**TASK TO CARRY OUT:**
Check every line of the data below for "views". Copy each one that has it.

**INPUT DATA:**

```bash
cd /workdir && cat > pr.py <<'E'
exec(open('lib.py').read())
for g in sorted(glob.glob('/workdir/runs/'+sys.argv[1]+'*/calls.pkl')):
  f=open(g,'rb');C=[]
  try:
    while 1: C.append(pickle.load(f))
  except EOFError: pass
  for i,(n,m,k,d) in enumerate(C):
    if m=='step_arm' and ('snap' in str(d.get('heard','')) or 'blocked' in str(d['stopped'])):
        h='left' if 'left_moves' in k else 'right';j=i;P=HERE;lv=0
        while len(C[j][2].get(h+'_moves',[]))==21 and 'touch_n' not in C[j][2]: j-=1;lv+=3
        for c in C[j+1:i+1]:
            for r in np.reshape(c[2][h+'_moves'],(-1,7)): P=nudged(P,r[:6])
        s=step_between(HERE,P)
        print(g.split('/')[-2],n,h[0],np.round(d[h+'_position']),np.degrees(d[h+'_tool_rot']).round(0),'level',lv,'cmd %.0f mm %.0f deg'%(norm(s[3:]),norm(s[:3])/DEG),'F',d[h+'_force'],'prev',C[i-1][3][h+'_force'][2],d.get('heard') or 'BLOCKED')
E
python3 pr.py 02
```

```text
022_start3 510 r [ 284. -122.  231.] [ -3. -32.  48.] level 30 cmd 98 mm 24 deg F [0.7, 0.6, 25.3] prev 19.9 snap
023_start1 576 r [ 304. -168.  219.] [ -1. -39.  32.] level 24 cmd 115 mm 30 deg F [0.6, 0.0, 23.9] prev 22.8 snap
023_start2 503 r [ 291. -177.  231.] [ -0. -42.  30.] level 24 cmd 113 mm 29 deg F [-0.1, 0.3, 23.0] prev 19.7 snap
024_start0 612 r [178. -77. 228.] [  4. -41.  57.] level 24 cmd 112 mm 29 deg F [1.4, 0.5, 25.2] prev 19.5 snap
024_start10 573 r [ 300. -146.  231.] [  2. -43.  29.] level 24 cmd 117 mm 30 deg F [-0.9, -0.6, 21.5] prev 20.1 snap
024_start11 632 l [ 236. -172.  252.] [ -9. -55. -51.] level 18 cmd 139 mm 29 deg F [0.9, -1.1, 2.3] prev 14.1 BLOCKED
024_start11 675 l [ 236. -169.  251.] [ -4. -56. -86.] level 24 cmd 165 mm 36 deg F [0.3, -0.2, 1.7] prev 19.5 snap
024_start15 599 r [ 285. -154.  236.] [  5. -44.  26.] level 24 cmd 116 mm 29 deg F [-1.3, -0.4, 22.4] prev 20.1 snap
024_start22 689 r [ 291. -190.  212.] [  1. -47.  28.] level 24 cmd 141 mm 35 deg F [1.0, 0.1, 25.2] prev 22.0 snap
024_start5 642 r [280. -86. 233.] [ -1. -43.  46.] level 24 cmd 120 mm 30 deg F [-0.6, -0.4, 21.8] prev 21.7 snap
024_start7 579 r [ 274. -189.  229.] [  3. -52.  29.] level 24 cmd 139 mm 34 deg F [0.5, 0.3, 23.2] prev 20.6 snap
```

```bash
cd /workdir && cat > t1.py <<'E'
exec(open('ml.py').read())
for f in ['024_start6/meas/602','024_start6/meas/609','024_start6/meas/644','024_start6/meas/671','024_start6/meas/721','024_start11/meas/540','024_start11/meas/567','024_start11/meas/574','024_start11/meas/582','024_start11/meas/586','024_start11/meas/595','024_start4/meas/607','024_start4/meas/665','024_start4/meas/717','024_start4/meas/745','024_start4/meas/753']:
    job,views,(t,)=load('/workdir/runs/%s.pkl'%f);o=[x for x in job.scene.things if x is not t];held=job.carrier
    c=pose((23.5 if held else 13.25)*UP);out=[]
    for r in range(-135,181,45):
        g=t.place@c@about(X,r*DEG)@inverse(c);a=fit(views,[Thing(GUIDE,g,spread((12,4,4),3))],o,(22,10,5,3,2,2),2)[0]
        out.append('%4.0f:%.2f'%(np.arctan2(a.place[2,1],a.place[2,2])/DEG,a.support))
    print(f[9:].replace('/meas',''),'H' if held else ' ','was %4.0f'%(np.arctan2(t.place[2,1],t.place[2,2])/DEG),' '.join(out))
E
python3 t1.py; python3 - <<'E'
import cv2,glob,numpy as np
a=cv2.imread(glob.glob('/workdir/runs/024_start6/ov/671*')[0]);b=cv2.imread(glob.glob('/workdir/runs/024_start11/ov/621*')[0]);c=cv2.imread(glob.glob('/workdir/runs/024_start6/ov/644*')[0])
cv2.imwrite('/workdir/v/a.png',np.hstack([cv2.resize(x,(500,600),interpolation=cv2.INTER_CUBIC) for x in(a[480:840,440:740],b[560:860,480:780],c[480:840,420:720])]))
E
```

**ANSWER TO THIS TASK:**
    job,views,(t,)=load('/workdir/runs/%s.pkl'%f);o=[x for x in job.scene.things if x is not t];held=job.carrier
        g=t.place@c@about(X,r*DEG)@inverse(c);a=fit(views,[Thing(GUIDE,g,spread((12,4,4),3))],o,(22,10,5,3,2,2),2)[0]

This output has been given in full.